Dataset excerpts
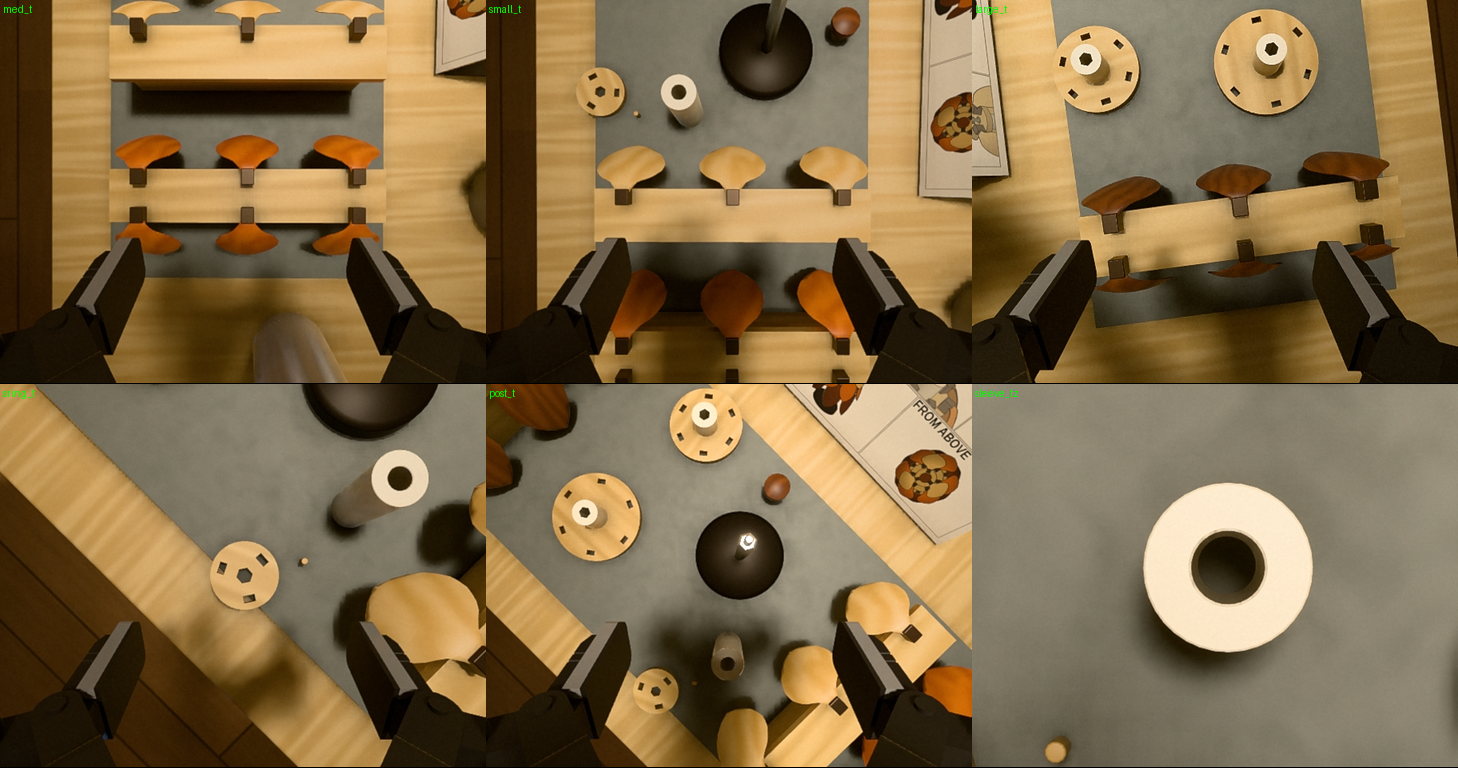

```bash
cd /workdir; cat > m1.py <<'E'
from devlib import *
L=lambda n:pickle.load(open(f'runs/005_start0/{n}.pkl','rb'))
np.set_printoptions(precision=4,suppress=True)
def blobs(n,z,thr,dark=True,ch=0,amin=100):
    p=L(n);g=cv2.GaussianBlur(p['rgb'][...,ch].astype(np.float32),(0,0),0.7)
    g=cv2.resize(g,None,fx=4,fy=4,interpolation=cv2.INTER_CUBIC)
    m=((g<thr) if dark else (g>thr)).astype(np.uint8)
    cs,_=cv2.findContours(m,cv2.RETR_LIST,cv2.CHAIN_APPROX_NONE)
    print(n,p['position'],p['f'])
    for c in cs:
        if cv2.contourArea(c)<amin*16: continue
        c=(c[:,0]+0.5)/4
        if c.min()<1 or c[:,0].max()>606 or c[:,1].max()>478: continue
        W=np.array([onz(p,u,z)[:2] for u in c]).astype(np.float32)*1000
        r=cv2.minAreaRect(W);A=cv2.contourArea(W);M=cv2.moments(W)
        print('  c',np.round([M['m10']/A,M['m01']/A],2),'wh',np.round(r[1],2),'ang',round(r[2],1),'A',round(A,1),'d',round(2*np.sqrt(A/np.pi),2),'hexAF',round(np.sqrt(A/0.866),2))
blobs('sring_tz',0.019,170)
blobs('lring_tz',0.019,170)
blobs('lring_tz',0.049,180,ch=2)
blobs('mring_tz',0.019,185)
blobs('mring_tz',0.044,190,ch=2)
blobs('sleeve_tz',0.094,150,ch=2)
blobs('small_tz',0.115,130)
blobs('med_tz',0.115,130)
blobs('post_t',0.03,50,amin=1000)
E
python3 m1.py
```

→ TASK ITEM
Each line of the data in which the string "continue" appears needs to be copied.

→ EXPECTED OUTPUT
        if cv2.contourArea(c)<amin*16: continue
        if c.min()<1 or c[:,0].max()>606 or c[:,1].max()>478: continue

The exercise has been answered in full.